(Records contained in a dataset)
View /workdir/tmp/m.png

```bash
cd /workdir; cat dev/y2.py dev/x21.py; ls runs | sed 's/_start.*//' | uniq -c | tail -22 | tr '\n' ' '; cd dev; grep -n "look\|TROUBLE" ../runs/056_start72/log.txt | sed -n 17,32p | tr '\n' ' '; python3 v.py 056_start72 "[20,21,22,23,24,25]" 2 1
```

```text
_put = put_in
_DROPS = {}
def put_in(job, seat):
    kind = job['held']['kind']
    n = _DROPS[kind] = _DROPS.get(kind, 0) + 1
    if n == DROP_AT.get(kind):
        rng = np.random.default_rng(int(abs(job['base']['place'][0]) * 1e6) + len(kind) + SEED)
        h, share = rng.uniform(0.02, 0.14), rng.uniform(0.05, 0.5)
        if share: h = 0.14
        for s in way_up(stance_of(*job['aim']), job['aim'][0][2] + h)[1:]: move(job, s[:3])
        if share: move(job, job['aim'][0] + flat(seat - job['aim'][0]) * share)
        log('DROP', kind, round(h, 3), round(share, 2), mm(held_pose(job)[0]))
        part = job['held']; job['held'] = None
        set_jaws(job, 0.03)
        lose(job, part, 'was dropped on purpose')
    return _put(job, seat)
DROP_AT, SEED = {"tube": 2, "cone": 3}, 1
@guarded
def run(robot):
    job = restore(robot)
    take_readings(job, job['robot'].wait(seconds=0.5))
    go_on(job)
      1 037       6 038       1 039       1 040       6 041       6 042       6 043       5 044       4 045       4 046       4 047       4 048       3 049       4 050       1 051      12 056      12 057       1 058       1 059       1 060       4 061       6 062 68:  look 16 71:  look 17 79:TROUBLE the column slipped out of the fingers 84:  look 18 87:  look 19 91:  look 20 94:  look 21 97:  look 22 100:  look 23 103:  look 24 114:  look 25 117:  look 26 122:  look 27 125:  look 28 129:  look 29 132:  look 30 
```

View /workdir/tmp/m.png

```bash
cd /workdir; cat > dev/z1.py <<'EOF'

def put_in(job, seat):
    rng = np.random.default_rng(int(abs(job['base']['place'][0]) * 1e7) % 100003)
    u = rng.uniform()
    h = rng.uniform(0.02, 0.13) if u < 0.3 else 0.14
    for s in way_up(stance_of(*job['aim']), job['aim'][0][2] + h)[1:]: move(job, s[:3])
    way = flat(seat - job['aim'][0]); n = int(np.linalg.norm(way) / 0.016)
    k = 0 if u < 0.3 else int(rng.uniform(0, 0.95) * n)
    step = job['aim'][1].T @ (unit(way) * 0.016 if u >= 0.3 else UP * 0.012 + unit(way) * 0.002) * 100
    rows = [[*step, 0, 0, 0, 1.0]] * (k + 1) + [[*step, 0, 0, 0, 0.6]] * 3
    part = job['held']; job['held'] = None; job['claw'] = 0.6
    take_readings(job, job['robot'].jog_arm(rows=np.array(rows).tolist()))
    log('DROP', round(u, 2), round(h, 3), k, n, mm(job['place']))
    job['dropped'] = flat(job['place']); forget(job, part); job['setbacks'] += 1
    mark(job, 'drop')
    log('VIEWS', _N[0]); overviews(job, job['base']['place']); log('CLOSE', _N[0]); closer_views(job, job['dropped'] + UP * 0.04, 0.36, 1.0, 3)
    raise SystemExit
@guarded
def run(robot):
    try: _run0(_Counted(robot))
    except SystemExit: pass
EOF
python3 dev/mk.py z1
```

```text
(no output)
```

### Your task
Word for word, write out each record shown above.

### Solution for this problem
View /workdir/tmp/m.png

```bash
cd /workdir; cat dev/y2.py dev/x21.py; ls runs | sed 's/_start.*//' | uniq -c | tail -22 | tr '\n' ' '; cd dev; grep -n "look\|TROUBLE" ../runs/056_start72/log.txt | sed -n 17,32p | tr '\n' ' '; python3 v.py 056_start72 "[20,21,22,23,24,25]" 2 1
```

```text
_put = put_in
_DROPS = {}
def put_in(job, seat):
    kind = job['held']['kind']
    n = _DROPS[kind] = _DROPS.get(kind, 0) + 1
    if n == DROP_AT.get(kind):
        rng = np.random.default_rng(int(abs(job['base']['place'][0]) * 1e6) + len(kind) + SEED)
        h, share = rng.uniform(0.02, 0.14), rng.uniform(0.05, 0.5)
        if share: h = 0.14
        for s in way_up(stance_of(*job['aim']), job['aim'][0][2] + h)[1:]: move(job, s[:3])
        if share: move(job, job['aim'][0] + flat(seat - job['aim'][0]) * share)
        log('DROP', kind, round(h, 3), round(share, 2), mm(held_pose(job)[0]))
        part = job['held']; job['held'] = None
        set_jaws(job, 0.03)
        lose(job, part, 'was dropped on purpose')
    return _put(job, seat)
DROP_AT, SEED = {"tube": 2, "cone": 3}, 1
@guarded
def run(robot):
    job = restore(robot)
    take_readings(job, job['robot'].wait(seconds=0.5))
    go_on(job)
      1 037       6 038       1 039       1 040       6 041       6 042       6 043       5 044       4 045       4 046       4 047       4 048       3 049       4 050       1 051      12 056      12 057       1 058       1 059       1 060       4 061       6 062 68:  look 16 71:  look 17 79:TROUBLE the column slipped out of the fingers 84:  look 18 87:  look 19 91:  look 20 94:  look 21 97:  look 22 100:  look 23 103:  look 24 114:  look 25 117:  look 26 122:  look 27 125:  look 28 129:  look 29 132:  look 30 
```

View /workdir/tmp/m.png

```bash
cd /workdir; cat > dev/z1.py <<'EOF'

def put_in(job, seat):
    rng = np.random.default_rng(int(abs(job['base']['place'][0]) * 1e7) % 100003)
    u = rng.uniform()
    h = rng.uniform(0.02, 0.13) if u < 0.3 else 0.14
    for s in way_up(stance_of(*job['aim']), job['aim'][0][2] + h)[1:]: move(job, s[:3])
    way = flat(seat - job['aim'][0]); n = int(np.linalg.norm(way) / 0.016)
    k = 0 if u < 0.3 else int(rng.uniform(0, 0.95) * n)
    step = job['aim'][1].T @ (unit(way) * 0.016 if u >= 0.3 else UP * 0.012 + unit(way) * 0.002) * 100
    rows = [[*step, 0, 0, 0, 1.0]] * (k + 1) + [[*step, 0, 0, 0, 0.6]] * 3
    part = job['held']; job['held'] = None; job['claw'] = 0.6
    take_readings(job, job['robot'].jog_arm(rows=np.array(rows).tolist()))
    log('DROP', round(u, 2), round(h, 3), k, n, mm(job['place']))
    job['dropped'] = flat(job['place']); forget(job, part); job['setbacks'] += 1
    mark(job, 'drop')
    log('VIEWS', _N[0]); overviews(job, job['base']['place']); log('CLOSE', _N[0]); closer_views(job, job['dropped'] + UP * 0.04, 0.36, 1.0, 3)
    raise SystemExit
@guarded
def run(robot):
    try: _run0(_Counted(robot))
    except SystemExit: pass
EOF
python3 dev/mk.py z1
```

```text
(no output)
```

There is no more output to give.